Henning Krause

Decomposing thick subcategories of the stable module category

Abstract.
Let $\underline{\text{\rm mod}}kG$ be the stable category of finitely 
generated modular representations of a finite group $G$ over a field $k$.
We prove a Krull--Schmidt theorem for thick subcategories of 
$\underline{\text{\rm mod}}kG$. It is shown that every thick tensor-ideal
$\mathcal C$ of $\underline{\text{\rm mod}}kG$ (i.e. a thick subcategory
which is a tensor ideal) has a (usually infinite) unique decomposition
$\mathcal C = \coprod_{i\in I}\mathcal C_i$ into indecomposable thick
tensor-ideals. This decomposition follows from a decomposition of the
corresponding idempotent $kG$-module $E_{\mathcal C}$ into indecomposable
modules.
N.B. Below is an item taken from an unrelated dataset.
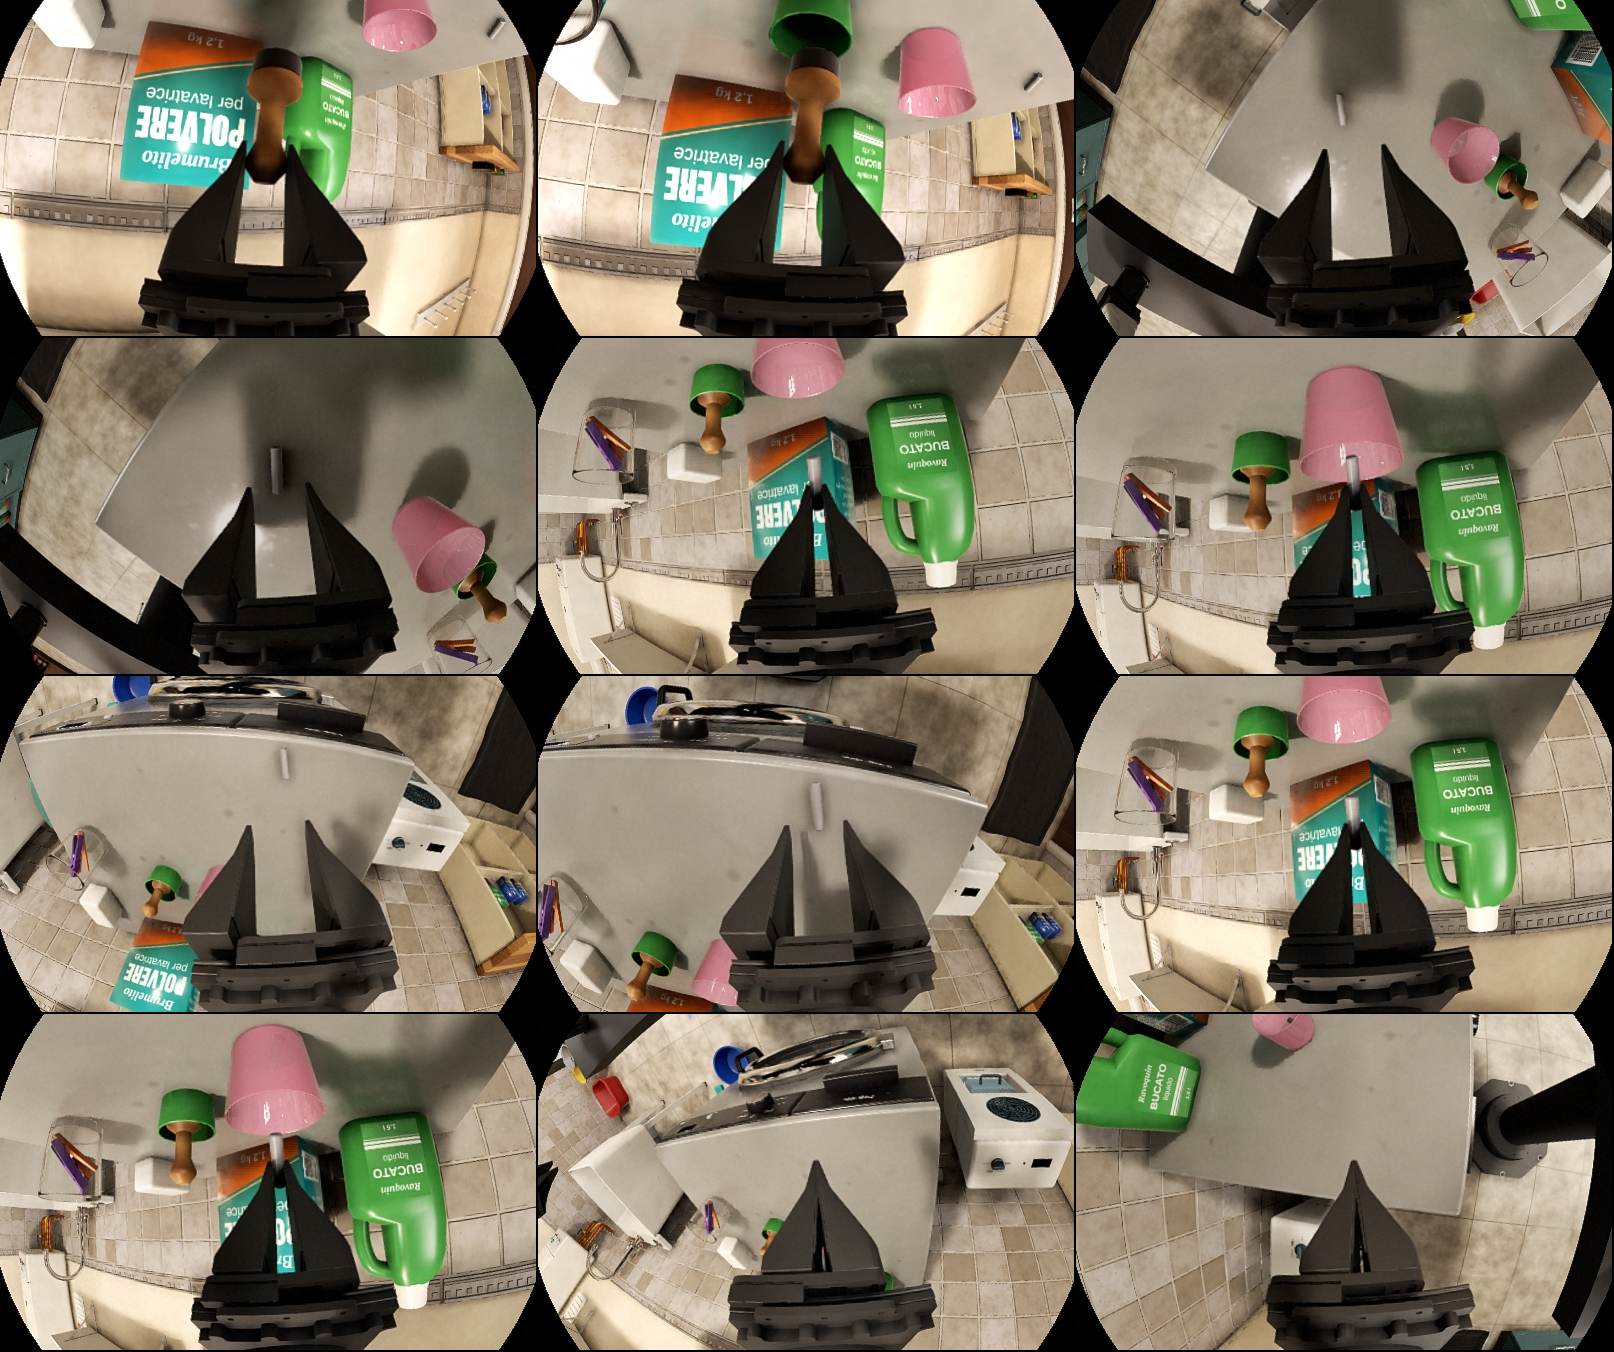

If $\mathcal C = \mathcal C_W$ is the thick tensor-ideal
corresponding to a closed homogeneous subvariety $W$ of the maximal
ideal spectrum of the cohomology ring $H^*(G,k)$, then the decomposition
of $\mathcal C$ reflects the decomposition $W = \bigcup_{i=1}^n W_i$
of $W$ into connected components.